PM Modi's New Cabinet Meets For First Time, Clears Housing for Poor

5 months ago 12

Prime Minister Narendra Modi, who took oath at the head of a coalition government yesterday, is holding his first cabinet meeting at his residence in Delhi. On agenda is advising the President to formulate the 18th Lok Sabha. In its first decision, the Cabinet has also cleared plans to build 3 crore houses for the rural and urban poor under the Pradhan Mantri Awas Yojana. This morning, PM Modi signed his first file authorising the release of around Rs 20,000 crore to about 9.3 crore farmers. All eyes, though, are on the long-awaited allocation of portfolios.
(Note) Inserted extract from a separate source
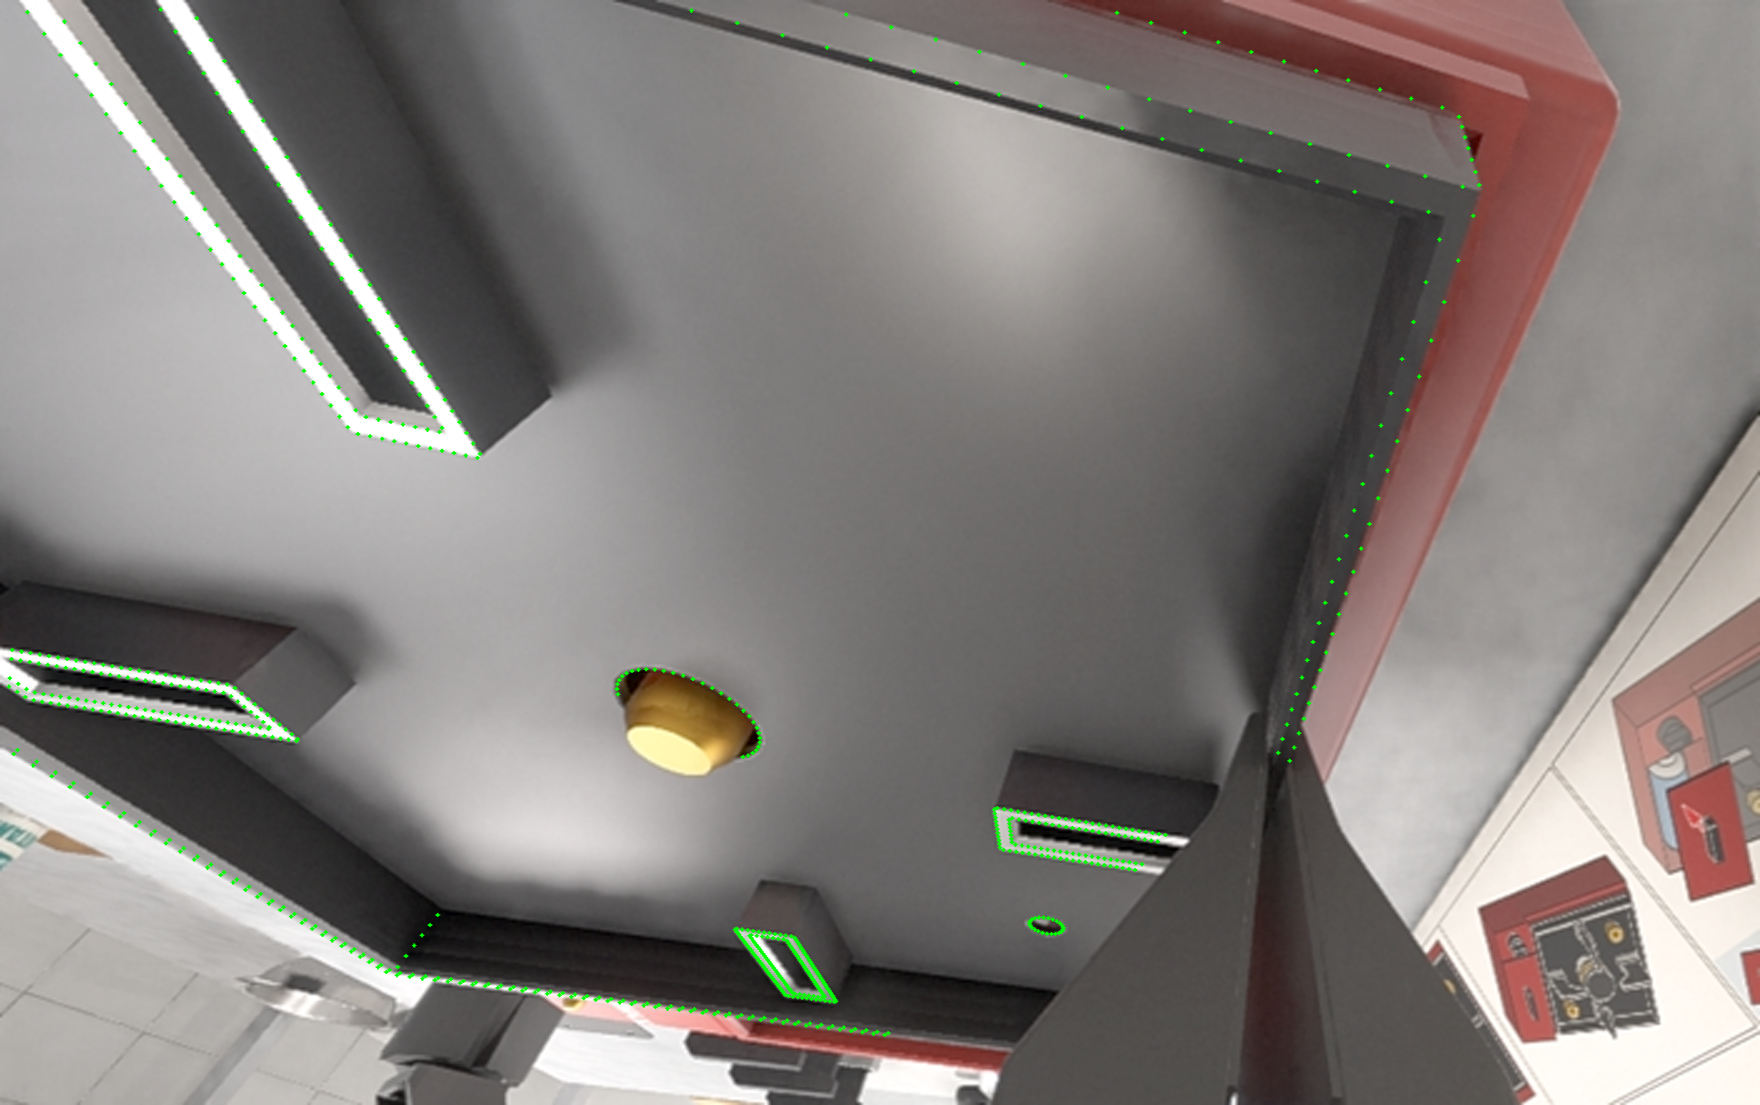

Thirty cabinet ministers, new and old, took oath last evening at the Rashtrapati Bhavan. Five Ministers of State with Independent charge and 36 junior ministers were also sworn in.

The cabinet meeting is taking in the backdrop of grumblings from allies -- Eknath Shinde's Shiv Sena, Ajit Pawar's Nationalist Congress Party, Chandrababu Naidu's Telugu Desam Party and Nitish Kumar's Janata Dal United -- all of them carrying wishlists.

While the Sena wants more cabinet berths -- it has been given only one so far -- Mr Pawar's party, which won only one seat, is unhappy with the BJP offer of a junior minister berth with Independent charge.

The Sena, which added seven seats to the NDA tally, has asked for three berths in PM Modi's Council of Ministers, but has indicated that it is willing to wait till the next expansion. Its leaders, though, have made their unhappiness clear in statements that the party has distanced itself from.

The candidate for the post is Praful Patel, who was a cabinet minister in the erstwhile Manmohan Singh government. The NCP is now arguing that anything less than a cabinet berth will be a demotion for Mr Patel.

On its part, the BJP has said the size and shape of the Council of ministers is not final. Despite the mammoth size of the cabinet, there is room to expand. The Council can accommodate another nine ministers, though how many of them can be added to the cabinet is unclear.

The TDP and the JD(U) are both angling for the post of the Lok Sabha Speaker -- a position of supreme importance in a coalition government. In case of a split in a party, it is the Speaker who decides who stays and who gets disqualified under the anti-defection law.

The allies, though, keeping in mind the fragile nature of a coalition government, have repeatedly said that their support to the government is "unconditional".